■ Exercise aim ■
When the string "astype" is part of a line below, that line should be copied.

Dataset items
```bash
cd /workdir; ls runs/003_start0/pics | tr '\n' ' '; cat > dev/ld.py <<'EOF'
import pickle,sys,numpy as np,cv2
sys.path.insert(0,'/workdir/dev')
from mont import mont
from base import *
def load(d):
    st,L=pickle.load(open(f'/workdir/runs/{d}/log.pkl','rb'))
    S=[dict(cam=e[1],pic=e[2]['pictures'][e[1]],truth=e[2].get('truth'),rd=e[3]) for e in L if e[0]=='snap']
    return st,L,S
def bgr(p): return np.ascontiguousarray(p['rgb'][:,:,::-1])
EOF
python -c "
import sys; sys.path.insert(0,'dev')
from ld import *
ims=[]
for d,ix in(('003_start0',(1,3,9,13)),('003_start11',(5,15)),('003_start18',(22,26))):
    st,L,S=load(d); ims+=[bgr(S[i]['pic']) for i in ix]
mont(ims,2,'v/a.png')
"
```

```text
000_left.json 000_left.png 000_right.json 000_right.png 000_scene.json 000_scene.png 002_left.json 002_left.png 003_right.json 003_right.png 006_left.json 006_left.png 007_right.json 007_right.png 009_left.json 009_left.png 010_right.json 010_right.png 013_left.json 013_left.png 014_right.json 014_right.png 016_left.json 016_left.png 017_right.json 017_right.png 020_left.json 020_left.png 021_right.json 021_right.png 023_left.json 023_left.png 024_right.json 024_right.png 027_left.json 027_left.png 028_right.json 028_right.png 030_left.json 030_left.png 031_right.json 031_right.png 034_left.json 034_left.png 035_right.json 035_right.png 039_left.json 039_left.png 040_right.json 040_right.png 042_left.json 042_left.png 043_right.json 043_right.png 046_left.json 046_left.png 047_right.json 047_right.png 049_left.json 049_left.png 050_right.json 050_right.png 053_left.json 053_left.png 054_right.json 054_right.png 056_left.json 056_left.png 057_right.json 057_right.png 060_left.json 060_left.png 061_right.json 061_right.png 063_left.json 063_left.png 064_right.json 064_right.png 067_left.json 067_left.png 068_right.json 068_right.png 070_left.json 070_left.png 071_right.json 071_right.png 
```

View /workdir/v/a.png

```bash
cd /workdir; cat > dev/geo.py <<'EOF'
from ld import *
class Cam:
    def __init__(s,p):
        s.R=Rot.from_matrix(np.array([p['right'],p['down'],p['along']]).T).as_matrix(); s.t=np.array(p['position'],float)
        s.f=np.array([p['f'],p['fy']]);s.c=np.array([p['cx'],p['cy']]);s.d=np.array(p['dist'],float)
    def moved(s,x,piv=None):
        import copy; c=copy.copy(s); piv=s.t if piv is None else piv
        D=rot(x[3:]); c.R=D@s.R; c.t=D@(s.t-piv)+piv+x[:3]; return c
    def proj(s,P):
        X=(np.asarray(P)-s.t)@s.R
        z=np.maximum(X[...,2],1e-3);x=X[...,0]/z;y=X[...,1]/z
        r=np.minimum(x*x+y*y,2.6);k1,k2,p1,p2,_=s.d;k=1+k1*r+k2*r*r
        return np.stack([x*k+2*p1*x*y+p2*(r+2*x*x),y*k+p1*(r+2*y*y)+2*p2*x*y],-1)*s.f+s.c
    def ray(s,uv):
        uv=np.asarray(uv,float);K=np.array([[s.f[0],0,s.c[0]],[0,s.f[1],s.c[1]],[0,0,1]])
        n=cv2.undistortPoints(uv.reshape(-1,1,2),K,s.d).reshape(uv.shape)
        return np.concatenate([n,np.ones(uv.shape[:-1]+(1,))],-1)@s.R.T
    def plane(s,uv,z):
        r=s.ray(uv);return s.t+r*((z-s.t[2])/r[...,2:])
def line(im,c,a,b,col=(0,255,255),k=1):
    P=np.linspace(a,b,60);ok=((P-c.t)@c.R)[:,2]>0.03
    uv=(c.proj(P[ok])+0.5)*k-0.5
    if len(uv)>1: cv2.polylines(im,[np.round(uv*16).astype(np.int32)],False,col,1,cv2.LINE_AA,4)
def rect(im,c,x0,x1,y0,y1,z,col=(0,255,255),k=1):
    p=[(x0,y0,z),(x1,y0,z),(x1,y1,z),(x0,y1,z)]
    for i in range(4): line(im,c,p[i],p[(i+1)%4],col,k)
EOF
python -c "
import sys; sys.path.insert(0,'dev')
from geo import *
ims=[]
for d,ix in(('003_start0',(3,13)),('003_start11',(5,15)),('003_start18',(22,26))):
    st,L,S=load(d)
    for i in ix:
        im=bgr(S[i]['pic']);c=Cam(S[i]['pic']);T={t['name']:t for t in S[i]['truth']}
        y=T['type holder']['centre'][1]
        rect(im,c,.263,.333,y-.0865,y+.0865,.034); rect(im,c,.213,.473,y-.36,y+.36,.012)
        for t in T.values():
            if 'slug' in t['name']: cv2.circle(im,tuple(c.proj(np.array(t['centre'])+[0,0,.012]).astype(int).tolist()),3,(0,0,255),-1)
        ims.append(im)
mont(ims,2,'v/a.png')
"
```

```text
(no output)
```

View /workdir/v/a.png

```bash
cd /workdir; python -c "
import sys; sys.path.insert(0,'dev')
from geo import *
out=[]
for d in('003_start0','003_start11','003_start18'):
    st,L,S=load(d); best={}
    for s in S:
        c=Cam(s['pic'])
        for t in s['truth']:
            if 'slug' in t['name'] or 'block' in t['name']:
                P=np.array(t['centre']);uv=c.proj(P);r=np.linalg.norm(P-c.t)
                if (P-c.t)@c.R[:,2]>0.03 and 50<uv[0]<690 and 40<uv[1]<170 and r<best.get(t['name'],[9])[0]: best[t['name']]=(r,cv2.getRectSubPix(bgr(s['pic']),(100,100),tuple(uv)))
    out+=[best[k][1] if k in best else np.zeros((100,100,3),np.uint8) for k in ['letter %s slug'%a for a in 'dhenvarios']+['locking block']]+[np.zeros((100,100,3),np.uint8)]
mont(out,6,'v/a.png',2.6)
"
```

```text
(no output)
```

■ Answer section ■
    if len(uv)>1: cv2.polylines(im,[np.round(uv*16).astype(np.int32)],False,col,1,cv2.LINE_AA,4)
            if 'slug' in t['name']: cv2.circle(im,tuple(c.proj(np.array(t['centre'])+[0,0,.012]).astype(int).tolist()),3,(0,0,255),-1)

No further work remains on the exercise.